Objective. To determine if endothelial monolayer permeability could be altered by serum from preeclampsia (PE). Methods. Confluent normal endothelial cells (ECs) were incubated with 20% serum from nonpregnant females, normal and PE pregnancies or combined with antioxidant superoxide dismutase (SOD) for 8 hr. Confluent PE ECs were incubated with 20% serum from normal pregnancies. EC barrier function of monolayer permeability was accessed by measuring EC electrical resistance (ER) and the leakage of horseradish peroxidase (HRP) passing through EC filters. Plasma concentrations of IL‐8 and lipid peroxides by MDA were also measured. We determined 1) if serum from PE could affect EC permeable function; 2) if antioxidant and serum from normal pregnancies could preserve PE EC barrier function; 3) if lipid peroxides and cytokine IL‐8 were increased in PE blood samples. Data are presented as mean±SE. ANOVA was used for statistical analysis. A p level less than 0.05 was considered statistically different. Results. 1) ER was significantly decreased and HRP passage was significantly increased in ECs incubated with serum from PE compared to serum from non‐pregnant and normal pregnant females (ER: 36.30±2.60 vs. 51.30±4.00 and 53.90±5.80 Ω·cm2, p<0.01; HRP: 0.100±0.020 vs. 0.014±0.002 and 0.022±0.007 ΔOD470 nm, p<0.01, respectively). 2) ER was improved in PE ECs incubated with serum from normal pregnancies compared to controls, 52.28±3.13 vs. 34.50±3.80 Ω·cm2, p<0.01. 3) SOD attenuated decreased EC ER induced by PE serum, 55.58±3.61 Ω·cm2 (SOD+PE serum) vs. 42.34±3.24 (control) and 35.46±2.44 (PE serum), p<0.01, respectively. 4) Both MDA and IL‐8 concentrations were higher in plasma or serum samples from PE than those in samples from nonpregnancies and normal pregnancies, MDA: 28.65±1.45 vs. 22.40±1.47 and 25.53±0.89 μmol/mL, p<0.01; IL‐8: 5.35±1.08 vs. 1.69±0.47 and 2.28±0.73 pg/mL, p<0.05, respectively.
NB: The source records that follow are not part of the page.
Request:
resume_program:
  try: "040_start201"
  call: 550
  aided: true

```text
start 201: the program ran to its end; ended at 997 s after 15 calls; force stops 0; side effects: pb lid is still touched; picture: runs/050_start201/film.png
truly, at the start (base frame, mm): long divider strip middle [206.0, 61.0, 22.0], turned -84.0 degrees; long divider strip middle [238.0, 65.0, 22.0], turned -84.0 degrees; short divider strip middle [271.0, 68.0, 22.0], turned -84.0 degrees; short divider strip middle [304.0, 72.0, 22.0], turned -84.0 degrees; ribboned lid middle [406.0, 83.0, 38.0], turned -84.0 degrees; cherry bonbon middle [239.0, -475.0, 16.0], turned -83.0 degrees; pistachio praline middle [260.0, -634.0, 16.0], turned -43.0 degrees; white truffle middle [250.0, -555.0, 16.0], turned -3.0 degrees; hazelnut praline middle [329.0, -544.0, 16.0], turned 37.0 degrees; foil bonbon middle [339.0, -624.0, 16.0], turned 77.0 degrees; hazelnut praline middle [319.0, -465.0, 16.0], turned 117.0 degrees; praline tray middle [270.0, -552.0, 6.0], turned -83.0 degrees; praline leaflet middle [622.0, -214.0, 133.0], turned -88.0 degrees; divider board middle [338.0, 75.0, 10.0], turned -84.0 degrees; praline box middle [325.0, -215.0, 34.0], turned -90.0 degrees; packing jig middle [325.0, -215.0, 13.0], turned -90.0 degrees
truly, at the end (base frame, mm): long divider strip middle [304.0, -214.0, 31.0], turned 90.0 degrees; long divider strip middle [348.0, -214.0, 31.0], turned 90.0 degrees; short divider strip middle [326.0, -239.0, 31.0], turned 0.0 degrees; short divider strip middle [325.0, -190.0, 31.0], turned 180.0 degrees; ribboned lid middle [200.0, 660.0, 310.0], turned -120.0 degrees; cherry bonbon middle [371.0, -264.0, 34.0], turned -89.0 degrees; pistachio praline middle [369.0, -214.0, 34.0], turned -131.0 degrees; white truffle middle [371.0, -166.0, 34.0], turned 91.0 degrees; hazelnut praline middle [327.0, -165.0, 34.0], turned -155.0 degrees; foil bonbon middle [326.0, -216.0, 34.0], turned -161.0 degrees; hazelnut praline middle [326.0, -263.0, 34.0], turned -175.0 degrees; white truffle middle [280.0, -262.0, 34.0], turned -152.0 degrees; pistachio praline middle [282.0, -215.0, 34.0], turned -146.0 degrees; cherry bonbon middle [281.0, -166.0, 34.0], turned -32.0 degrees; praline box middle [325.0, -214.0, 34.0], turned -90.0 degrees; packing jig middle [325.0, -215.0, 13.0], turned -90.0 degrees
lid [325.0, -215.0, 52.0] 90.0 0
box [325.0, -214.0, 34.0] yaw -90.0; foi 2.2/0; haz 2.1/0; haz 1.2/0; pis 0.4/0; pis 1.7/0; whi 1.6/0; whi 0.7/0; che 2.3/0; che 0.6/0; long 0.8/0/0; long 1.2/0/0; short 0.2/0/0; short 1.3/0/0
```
Conclusions. 1) Sera from PE but not from nonpregnant women or normal pregnancies increase EC monolayer permeability. 2) Increased lipid peroxides and IL‐8 are candidates altering EC barrier function. 3) Antioxidant SOD preserves increased EC monolayer permeability induced by PE serum, suggesting that EC oxidative stress may be associated with altered EC barrier function in preeclampsia.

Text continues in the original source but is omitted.